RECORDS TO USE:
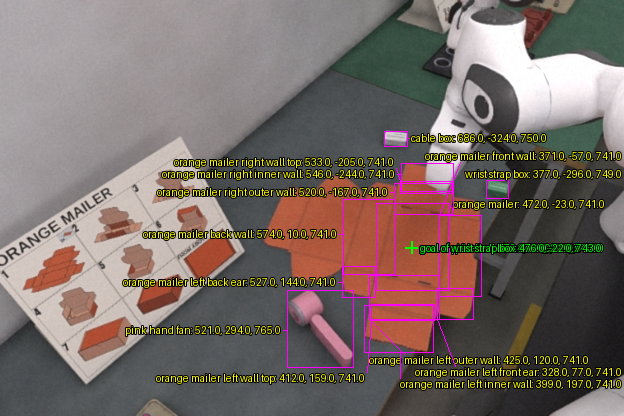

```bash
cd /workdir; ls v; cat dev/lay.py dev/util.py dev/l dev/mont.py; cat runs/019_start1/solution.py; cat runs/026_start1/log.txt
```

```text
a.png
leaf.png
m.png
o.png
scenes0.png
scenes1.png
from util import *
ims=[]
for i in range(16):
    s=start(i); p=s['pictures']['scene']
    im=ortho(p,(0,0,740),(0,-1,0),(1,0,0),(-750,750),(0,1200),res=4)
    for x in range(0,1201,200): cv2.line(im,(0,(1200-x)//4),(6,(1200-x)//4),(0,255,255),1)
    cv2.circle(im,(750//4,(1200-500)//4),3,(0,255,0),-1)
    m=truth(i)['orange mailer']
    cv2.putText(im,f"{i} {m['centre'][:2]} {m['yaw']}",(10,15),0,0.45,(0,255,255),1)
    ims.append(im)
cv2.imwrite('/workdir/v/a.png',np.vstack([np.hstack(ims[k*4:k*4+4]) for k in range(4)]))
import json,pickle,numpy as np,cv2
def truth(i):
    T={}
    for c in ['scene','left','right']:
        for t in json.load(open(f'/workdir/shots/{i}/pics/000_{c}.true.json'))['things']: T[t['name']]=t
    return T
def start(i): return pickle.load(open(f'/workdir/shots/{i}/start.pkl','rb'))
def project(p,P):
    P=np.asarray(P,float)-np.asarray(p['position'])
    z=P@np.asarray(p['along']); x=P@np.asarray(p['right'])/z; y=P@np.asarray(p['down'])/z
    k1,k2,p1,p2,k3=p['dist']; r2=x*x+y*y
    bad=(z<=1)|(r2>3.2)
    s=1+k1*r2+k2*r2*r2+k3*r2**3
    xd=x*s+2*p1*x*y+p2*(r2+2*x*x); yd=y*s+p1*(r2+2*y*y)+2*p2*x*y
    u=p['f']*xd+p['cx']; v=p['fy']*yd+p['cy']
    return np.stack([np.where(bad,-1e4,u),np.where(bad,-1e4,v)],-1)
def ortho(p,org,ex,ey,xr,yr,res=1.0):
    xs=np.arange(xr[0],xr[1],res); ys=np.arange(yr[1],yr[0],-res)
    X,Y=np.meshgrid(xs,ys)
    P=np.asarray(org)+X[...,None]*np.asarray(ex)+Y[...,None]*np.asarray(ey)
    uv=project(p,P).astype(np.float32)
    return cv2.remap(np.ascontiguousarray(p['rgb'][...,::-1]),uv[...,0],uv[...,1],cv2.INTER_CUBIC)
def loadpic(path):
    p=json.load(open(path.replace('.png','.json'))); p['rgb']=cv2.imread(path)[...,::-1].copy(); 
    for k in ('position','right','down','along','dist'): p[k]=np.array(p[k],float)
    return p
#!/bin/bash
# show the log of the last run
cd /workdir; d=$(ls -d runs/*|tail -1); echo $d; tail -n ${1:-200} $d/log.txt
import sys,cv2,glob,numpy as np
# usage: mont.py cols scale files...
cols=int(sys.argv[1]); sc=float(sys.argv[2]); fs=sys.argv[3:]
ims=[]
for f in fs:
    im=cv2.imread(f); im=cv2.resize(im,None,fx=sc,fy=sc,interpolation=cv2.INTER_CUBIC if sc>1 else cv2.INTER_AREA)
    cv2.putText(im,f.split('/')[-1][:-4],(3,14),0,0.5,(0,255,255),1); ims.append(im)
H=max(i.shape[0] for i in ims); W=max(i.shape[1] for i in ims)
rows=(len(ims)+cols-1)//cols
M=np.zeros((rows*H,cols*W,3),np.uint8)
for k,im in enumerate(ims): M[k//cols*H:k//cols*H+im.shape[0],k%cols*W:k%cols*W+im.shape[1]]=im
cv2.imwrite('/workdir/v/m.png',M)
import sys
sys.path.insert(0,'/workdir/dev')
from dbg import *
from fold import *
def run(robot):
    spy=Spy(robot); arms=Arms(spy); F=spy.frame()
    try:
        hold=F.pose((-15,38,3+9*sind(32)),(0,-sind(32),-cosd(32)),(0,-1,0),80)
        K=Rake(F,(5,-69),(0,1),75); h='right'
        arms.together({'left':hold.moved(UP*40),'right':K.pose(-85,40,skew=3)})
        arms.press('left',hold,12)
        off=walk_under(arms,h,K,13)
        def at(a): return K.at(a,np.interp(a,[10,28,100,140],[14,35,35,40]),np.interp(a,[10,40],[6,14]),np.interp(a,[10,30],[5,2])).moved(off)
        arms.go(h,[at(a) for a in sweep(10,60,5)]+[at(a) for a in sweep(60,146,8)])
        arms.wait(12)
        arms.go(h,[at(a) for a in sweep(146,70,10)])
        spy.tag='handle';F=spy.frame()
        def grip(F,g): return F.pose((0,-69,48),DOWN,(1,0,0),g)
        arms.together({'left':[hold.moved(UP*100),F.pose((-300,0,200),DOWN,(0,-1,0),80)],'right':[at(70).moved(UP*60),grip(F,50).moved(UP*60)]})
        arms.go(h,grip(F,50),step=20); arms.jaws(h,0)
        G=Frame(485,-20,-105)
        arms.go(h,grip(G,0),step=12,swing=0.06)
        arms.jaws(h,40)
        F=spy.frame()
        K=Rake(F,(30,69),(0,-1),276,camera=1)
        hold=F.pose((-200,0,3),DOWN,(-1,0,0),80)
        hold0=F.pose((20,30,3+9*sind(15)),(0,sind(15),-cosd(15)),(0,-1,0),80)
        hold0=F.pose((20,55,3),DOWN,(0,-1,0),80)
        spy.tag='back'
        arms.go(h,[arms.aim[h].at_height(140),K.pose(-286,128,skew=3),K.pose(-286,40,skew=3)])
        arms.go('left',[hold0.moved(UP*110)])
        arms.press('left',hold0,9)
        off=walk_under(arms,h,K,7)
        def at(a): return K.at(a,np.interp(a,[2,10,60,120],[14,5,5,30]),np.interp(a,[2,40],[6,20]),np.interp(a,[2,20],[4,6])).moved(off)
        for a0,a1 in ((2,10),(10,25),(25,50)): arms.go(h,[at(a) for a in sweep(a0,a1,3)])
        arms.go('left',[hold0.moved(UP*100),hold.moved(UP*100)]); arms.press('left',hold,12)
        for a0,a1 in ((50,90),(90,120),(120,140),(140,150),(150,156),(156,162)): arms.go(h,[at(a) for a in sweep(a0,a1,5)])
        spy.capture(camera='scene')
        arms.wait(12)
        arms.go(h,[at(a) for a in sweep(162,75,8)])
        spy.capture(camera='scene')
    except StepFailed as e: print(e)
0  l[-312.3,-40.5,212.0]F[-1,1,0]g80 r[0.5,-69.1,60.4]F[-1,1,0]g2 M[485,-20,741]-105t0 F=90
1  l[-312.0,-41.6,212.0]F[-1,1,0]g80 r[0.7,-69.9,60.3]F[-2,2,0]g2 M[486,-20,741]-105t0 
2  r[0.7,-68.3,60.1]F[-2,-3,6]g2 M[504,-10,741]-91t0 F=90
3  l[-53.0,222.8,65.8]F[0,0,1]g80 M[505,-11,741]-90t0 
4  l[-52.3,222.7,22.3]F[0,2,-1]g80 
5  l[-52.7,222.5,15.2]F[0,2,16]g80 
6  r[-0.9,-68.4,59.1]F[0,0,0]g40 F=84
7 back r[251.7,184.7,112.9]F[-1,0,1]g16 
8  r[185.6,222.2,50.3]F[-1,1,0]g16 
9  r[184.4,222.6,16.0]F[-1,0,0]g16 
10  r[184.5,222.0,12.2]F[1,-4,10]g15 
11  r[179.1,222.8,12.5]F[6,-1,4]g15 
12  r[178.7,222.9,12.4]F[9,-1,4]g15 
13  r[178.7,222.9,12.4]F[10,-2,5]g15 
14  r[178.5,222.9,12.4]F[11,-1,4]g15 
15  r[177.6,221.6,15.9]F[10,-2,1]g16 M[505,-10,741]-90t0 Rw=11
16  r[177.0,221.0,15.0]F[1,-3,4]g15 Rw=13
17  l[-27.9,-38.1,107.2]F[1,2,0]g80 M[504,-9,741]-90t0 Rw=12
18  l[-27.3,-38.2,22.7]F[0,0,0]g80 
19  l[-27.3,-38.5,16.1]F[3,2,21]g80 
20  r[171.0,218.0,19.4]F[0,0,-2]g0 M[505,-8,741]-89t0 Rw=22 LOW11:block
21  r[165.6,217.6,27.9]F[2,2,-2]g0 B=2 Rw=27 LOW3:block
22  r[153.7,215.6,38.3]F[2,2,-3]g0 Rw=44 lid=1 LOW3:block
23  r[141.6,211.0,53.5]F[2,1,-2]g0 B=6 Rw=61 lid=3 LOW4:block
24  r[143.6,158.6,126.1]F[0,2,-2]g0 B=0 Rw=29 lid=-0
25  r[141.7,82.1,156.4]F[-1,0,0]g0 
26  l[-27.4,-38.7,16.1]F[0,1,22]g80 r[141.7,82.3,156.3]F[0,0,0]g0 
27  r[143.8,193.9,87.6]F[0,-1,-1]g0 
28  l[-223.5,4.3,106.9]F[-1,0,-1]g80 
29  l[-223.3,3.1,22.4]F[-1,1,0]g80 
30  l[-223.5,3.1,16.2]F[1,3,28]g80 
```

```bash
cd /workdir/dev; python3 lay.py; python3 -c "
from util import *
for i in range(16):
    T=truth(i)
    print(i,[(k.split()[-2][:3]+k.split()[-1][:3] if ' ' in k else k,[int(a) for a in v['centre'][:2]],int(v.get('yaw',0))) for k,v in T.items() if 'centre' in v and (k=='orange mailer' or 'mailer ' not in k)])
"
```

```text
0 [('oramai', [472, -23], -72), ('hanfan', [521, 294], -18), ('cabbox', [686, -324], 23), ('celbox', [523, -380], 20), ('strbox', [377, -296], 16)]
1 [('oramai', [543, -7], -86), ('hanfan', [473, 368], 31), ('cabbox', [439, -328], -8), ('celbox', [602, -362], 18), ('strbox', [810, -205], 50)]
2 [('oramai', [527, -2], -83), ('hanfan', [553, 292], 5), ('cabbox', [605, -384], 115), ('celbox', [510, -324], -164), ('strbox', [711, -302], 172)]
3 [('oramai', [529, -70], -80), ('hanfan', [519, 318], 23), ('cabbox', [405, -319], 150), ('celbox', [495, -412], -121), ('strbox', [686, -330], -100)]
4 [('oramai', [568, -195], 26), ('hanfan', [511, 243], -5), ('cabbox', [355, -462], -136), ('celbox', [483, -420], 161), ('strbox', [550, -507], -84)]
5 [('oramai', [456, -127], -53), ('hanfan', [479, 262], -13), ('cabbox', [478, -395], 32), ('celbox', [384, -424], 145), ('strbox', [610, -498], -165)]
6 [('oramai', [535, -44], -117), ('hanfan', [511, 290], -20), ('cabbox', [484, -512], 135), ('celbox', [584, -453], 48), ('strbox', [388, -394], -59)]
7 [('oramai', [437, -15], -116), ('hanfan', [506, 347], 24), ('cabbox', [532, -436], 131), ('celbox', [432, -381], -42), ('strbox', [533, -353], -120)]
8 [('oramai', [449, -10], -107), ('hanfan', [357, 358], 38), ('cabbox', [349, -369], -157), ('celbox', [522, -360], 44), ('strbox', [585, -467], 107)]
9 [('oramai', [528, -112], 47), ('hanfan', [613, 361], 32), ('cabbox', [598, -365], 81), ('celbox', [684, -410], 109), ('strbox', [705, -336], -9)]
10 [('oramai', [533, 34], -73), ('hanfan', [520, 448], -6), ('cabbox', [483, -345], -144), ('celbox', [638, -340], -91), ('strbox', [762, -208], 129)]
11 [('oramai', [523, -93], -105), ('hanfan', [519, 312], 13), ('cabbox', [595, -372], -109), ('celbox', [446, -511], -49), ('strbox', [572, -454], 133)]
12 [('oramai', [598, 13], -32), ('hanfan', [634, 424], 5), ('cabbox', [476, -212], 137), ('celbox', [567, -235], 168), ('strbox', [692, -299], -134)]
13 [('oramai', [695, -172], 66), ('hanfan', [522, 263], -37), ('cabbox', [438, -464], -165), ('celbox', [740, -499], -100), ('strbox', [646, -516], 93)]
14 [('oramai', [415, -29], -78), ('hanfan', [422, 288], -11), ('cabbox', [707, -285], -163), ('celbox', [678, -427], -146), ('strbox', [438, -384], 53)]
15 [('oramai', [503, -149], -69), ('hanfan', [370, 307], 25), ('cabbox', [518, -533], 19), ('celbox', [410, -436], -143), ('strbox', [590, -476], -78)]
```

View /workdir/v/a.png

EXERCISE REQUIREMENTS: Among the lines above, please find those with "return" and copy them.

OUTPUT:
    return T
def start(i): return pickle.load(open(f'/workdir/shots/{i}/start.pkl','rb'))
    return np.stack([np.where(bad,-1e4,u),np.where(bad,-1e4,v)],-1)
    return cv2.remap(np.ascontiguousarray(p['rgb'][...,::-1]),uv[...,0],uv[...,1],cv2.INTER_CUBIC)
    return p
        def at(a): return K.at(a,np.interp(a,[10,28,100,140],[14,35,35,40]),np.interp(a,[10,40],[6,14]),np.interp(a,[10,30],[5,2])).moved(off)
        def grip(F,g): return F.pose((0,-69,48),DOWN,(1,0,0),g)
        def at(a): return K.at(a,np.interp(a,[2,10,60,120],[14,5,5,30]),np.interp(a,[2,40],[6,20]),np.interp(a,[2,20],[4,6])).moved(off)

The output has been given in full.